Obtenir un permis pour un gros projet immobilier? C’est presque de la roulette russe
Les entrepreneurs doivent compter entre deux ans et demi et cinq ans pour espérer obtenir un permis d’urbanisme pour un gros projet immobilier. “C’est quasiment devenu le jeu de la roulette russe”, selon la Fédération des entrepreneurs généraux de la construction.
Avant de solliciter un permis, un promoteur lance des études d’impact et de conception. Il introduit ensuite sa demande auprès des pouvoirs locaux. Si tout se passe bien et qu’aucun recours n’est introduit, le permis est accordé après 28,5 mois en moyenne, ressort-il d’une étude conjointe de la KU Leuven et Ideaconsult. C’est le cas pour un gros projet (comme la construction de 20 unités de logement) sur deux (53%). Pour l’autre moitié, le permis est soit refusé (12%), soit retiré d’initiative. Si l’octroi du permis est contesté devant le Conseil d’État, il faut ajouter environ 395 jours supplémentaires. En Flandre, ce trajet peut s’étirer jusqu’à 65,5 mois puisqu’une instance intermédiaire existe (le Raad voor Vergunningsbetwistingen – RvVB).
Des délais qui ont un coût
Or, ces délais coûtent de l’argent aux entrepreneurs. “On estime la perte à 12 millions d’euros par mois de retard” pour toute la Belgique, note le directeur général de la fédération, Patrice Dresse. Ces lenteurs ont plusieurs sources, selon l’étude. Les divergences de vision entre instances communales débouchent sur des injonctions contradictoires (par exemple, créer une route secondaire tout en préservant une friche naturelle). “L’enfer est pavé de bonnes intentions”, jauge M. Dresse. “Il est normal que tout le monde puisse s’exprimer” lors des consultations lancées par les communes, “mais on en arrive parfois à des situations ubuesques où des gens qui ne se sont pas manifestés lors des phases préliminaires déposent un recours devant le Conseil d’État”, dénonce-t-il, rappelant qu’un recours a un coût financier pour un entrepreneur. Les caractéristiques du quartier (densité de population, niveau d’éducation des habitants, propriété ou location…) influencent aussi fortement la probabilité de recours au Conseil d’État. Ainsi, un promoteur a plus de chance de se voir accorder un permis pour un quartier où la proportion de non-Européens et de travailleurs est plus importante.
La politique du “not in my backyard”
Il existe en outre des différences entre communes: le risque de recours est plus élevé dans celles plus densément peuplées (les grandes villes, typiquement).
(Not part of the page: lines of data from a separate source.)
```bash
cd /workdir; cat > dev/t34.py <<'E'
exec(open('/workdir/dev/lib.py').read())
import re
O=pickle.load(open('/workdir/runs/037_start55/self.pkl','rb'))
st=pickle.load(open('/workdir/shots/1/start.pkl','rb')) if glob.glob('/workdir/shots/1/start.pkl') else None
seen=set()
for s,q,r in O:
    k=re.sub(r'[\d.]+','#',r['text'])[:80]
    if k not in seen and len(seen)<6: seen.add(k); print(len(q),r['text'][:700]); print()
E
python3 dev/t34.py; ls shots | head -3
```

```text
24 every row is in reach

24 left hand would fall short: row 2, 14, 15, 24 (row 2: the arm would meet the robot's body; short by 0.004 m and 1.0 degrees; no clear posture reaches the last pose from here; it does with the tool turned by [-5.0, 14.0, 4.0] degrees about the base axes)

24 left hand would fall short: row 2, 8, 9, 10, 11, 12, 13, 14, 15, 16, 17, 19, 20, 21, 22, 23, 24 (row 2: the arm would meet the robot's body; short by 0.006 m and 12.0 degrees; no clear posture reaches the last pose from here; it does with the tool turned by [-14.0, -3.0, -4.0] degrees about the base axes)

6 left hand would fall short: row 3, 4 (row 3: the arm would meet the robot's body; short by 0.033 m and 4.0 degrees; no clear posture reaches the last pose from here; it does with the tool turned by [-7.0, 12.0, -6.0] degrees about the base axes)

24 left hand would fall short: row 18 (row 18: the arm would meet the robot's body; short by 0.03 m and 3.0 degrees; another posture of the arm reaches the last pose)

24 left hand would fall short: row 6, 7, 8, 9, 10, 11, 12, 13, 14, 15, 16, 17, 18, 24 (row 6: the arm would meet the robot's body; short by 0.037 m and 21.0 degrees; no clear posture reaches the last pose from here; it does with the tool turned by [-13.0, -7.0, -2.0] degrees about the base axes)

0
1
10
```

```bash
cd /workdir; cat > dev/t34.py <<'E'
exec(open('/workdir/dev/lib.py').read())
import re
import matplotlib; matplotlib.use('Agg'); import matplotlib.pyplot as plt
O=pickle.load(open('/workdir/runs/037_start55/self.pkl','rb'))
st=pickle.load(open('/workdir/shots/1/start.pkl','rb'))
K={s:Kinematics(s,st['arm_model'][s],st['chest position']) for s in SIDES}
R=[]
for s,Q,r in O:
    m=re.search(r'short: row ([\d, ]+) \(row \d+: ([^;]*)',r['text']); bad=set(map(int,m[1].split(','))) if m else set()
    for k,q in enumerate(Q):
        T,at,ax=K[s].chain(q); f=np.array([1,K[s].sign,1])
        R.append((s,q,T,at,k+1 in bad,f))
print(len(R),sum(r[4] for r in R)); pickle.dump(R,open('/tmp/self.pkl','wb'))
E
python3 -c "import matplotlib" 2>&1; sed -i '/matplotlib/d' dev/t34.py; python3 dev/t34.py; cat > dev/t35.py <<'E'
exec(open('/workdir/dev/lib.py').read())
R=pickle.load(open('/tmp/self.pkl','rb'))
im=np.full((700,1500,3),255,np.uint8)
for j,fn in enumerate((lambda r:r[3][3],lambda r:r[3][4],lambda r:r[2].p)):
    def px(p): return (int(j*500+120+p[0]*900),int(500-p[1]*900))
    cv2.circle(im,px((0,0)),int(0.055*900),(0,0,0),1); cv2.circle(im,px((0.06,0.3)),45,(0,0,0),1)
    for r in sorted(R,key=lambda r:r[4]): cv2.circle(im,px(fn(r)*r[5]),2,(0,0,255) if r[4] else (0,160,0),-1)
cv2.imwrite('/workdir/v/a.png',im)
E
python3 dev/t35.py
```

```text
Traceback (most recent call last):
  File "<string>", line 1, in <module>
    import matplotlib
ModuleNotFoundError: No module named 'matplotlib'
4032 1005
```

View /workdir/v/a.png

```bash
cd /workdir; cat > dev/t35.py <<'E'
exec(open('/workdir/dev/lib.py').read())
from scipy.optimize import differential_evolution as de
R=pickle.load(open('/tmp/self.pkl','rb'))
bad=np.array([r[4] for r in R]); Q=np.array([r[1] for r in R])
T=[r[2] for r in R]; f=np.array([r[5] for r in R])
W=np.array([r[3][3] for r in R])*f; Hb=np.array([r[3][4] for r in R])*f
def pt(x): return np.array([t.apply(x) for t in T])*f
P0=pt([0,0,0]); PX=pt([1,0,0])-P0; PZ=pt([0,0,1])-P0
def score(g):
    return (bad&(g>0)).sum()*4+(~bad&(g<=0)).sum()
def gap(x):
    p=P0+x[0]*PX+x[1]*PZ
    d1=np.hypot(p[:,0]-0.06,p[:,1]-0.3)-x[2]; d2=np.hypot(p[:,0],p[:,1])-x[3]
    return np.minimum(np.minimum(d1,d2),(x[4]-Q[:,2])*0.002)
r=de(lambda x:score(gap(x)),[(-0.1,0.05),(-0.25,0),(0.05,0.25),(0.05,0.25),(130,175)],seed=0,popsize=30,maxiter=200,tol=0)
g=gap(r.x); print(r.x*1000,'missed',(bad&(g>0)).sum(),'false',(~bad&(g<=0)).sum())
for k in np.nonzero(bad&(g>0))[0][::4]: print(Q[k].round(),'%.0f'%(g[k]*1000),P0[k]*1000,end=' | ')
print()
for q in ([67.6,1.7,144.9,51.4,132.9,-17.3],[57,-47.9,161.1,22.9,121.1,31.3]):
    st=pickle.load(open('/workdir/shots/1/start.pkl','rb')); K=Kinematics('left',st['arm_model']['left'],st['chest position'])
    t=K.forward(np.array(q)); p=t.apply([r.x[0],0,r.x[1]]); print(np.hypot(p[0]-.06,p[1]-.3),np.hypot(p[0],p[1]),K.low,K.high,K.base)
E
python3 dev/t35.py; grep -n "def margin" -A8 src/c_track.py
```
Soit “dans les zones où la demande de logements est forte et où les prix augmentent”, souligne la fédération. “Si moins d’un projet sur deux aboutit, cela a un impact sur le coût du bâti puisqu’il faut que le coût du projet raté soit intégré dans celui du projet réussi”, pointe Patrice Dresse. À l’initiative des recours contre les gros projets immobiliers, on retrouve “des voisins ou des associations d’intérêt général”, selon le directeur général. “C’est la politique du ‘not in my backyard’.
Mais les gens oublient que la verte pâture qui borde leur maison est un terrain constructible et que leur droit de propriété” n’empiète pas “sur le terrain d’autrui”. Afin de réduire les délais pour l’octroi d’un permis, la fédération préconise de moderniser les procédures nationales et régionales, notamment en créant “un point de contact clair auprès de l’autorité délivrant le permis”.
Le problème des recours
Quant aux recours, “nous pensons que tout le monde doit avoir accès à la justice mais qu’il faut prendre en compte l’intérêt à agir”, répond M. Dresse. Autrement dit: pourquoi une association limbourgeoise peut-elle avoir voix au chapitre sur un projet montois, illustre-t-il. “En Wallonie, un recours est introduit par jour ouvrable contre des décisions de la Région et le problème est comparable dans les trois Régions”, avance-t-il.
“On pourrait également imaginer une sorte de gare de triage qui évaluerait si tous les documents requis sont dans le dossier avant d’arriver devant le Conseil d’État”, poursuit le directeur de la fédération. “Si un recours est fait de bric et de broc pour gagner du temps, le juge devrait pouvoir vous sanctionner en vous imputant les frais de justice”, ajoute-t-il. “Ce sont quelques éléments qui permettraient de mettre de côté les cas les plus excessifs. On gagnerait alors en rapidité”, conclut Patrice Dresse.